Le phosphore est indispensable à la croissance des cultures et donc à la production alimentaire. Le phosphore du sol est issue de l'altération des roches. Il est prélevé par les racines des plantes à l'état ionique dissous et s'accumule dans les organes végétaux, notamment les graines. Chez l'homme, le phosphore est apporté par l'alimentation.

Que signifierait, aujourd'hui, une disparition pure et simple du phosphore ? Est-ce un scénario crédible ?

Le phosphore prélevé par les végétaux est exporté hors des parcelles agricoles via les récoltes. En l'absence de restitution, le sol s'appauvrirait peu à peu. C'est pourquoi des engrais phosphatés sont apportés. Il peut s'agir d'engrais organiques (fumiers, composts, etc...) ou d'engrais minéraux. Les engrais minéraux sont fabriqués à partir de roches phosphatées extraites dans des mines. On estime qu'au rythme de consommation actuel, ces gisements pourraient être épuisés d'ici un siècle environ. Si nous n'anticipons pas, la raréfaction de cette ressource pourrait avoir pour conséquence une baisse des rendements et de la production agricole mondiale et une hausse du prix des produits alimentaires. Les principales victimes en seraient les populations les plus pauvres.

Si à long terme, on doit craindre pour les ressources de phosphore, existe-t-il des risques à moyen terme ? Quelle est la répartition des ressources aujourd'hui et pourrait-elle poser problème ?

Le principal risque est géopolitique. Les réserves en phosphates sont réparties dans quelques pays seulement (Maroc, Chine, Jordanie, Syrie, USA,...). Les trois quart des réserves mondiales se trouvent au Maroc, notamment dans le Sahara occidental.
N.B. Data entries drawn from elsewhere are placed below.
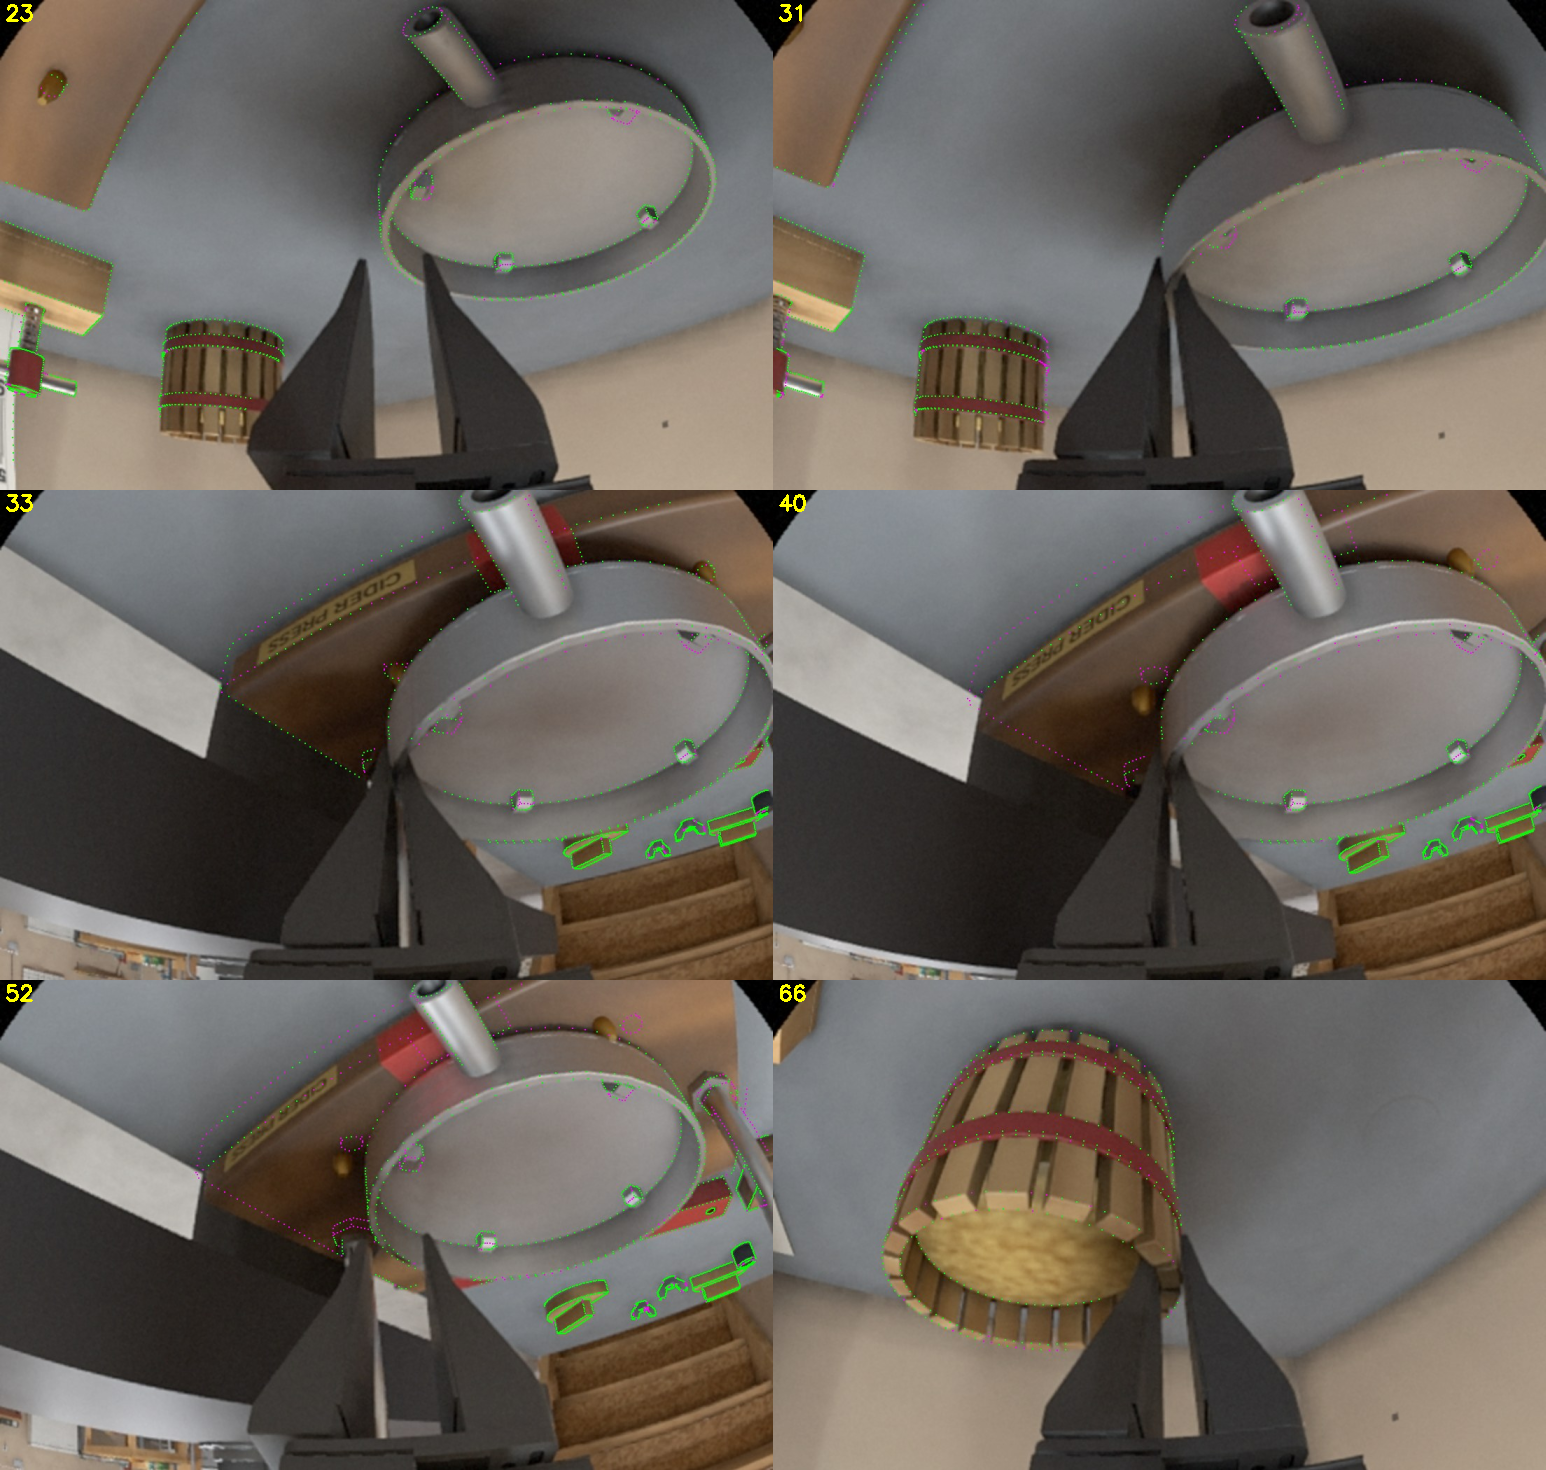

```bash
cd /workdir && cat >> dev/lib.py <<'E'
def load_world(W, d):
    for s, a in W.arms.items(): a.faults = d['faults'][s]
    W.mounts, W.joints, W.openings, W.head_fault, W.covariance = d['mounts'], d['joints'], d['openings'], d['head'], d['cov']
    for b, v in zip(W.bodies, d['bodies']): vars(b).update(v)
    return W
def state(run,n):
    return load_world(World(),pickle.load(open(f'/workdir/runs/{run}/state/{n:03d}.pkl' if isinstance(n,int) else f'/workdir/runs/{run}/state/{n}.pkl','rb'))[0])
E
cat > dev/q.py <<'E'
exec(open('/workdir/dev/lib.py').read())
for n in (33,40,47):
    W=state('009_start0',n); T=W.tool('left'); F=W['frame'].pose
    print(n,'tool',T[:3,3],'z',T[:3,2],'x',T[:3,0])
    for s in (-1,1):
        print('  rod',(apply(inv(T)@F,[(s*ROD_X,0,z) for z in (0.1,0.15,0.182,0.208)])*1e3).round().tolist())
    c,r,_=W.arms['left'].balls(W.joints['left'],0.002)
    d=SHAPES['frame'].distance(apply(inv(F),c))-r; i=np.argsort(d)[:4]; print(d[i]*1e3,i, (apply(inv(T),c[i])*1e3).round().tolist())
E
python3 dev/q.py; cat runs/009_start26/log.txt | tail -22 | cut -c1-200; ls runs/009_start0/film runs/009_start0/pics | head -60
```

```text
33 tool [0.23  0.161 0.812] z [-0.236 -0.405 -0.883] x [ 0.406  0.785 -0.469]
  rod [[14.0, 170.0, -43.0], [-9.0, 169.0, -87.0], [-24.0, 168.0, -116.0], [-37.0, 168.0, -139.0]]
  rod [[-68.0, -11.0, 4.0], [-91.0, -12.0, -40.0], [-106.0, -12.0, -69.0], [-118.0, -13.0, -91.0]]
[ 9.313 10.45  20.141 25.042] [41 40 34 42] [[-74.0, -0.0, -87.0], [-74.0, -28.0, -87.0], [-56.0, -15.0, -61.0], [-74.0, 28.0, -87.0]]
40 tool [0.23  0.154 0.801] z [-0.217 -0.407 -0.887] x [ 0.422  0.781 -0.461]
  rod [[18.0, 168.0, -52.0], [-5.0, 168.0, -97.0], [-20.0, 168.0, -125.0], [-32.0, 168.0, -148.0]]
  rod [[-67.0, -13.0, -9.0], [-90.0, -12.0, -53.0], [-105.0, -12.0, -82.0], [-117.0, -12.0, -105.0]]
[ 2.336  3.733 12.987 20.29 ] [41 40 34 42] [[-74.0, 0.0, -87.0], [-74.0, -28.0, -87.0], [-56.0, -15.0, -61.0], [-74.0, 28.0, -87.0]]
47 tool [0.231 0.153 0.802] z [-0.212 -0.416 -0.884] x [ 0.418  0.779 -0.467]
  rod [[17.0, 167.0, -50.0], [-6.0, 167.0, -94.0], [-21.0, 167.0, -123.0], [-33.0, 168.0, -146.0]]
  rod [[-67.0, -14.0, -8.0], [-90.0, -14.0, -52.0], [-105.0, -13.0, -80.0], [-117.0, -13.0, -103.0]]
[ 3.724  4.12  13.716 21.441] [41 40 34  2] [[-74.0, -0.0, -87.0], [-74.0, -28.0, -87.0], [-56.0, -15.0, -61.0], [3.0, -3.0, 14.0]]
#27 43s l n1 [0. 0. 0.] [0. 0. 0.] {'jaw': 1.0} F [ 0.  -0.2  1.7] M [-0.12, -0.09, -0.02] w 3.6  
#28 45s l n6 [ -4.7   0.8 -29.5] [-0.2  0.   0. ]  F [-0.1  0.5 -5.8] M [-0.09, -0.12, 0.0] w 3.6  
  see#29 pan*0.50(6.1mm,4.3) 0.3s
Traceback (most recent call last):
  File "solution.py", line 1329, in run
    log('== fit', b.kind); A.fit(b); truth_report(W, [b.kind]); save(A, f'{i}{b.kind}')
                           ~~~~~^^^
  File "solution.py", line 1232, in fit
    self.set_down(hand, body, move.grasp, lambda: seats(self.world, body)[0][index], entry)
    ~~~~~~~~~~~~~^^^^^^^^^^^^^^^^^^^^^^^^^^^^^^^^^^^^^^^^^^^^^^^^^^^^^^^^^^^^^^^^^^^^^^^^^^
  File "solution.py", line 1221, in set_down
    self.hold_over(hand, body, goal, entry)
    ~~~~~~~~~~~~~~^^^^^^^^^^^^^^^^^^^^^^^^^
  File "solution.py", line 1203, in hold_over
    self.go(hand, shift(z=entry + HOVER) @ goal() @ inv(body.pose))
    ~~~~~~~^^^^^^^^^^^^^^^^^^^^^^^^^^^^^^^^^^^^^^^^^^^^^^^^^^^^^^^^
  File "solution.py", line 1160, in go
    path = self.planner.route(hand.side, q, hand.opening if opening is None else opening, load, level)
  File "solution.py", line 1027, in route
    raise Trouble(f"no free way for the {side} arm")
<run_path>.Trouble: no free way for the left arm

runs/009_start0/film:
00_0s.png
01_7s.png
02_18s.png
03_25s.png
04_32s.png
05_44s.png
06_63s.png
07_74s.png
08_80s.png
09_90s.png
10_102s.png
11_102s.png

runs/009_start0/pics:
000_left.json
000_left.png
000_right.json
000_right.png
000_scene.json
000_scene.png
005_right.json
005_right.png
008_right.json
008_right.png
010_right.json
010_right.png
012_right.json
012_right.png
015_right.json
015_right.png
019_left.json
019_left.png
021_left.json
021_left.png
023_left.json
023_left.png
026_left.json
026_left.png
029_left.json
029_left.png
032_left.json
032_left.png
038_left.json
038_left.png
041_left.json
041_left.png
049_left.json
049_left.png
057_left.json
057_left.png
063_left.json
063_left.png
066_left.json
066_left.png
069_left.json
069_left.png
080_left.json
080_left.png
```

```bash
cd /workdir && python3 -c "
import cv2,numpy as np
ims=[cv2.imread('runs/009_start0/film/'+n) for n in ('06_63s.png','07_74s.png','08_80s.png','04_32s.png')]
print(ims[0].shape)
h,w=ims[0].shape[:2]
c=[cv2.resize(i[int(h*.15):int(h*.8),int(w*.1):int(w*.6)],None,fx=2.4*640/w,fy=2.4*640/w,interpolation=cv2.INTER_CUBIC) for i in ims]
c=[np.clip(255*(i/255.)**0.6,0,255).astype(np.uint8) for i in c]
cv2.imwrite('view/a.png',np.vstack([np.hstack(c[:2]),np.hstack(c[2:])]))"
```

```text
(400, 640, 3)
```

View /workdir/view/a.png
D'ici quelques décennies, ce pays pourrait être en situation de quasi-monopole.

Aujourd'hui, quelles sont les solutions et les méthodes alternatives dont nous disposons pour nous passer de phosphore ?

On ne peut pas se passer de phosphore, mais on peut réduire notre dépendance aux engrais phosphatés de synthèse et donc aux importations de phosphore minéral. Il faut pour cela l'utiliser mieux, en raisonnant la fertilisation, et surtout le recycler davantage et éviter les pertes vers l'environnement. Une grande partie du phosphore consommé par les animaux est rejeté dans les effluents d'élevage, qui peuvent servir à fertiliser les sols. Le problème est que la spécialisation des régions agricoles, avec des régions d'élevage intensif d'un côté comme la Bretagne et des régions de grande culture sans élevage de l'autre, est un obstacle au recyclage. D'un côté on observe des excédents de phosphore (et d'azote) dans les régions d'élevage intensif, avec des conséquences négatives sur l'environnement, et de l'autre il faut utiliser des engrais minéraux pour fertiliser les sols dans les régions de grande culture. Il faut imaginer des solutions permettant un meilleur recyclage. Une quantité non négligeable de phosphore se trouve aussi dans les déchets urbains et dans les boues de station d'épuration, qu'il faudrait recycler davantage.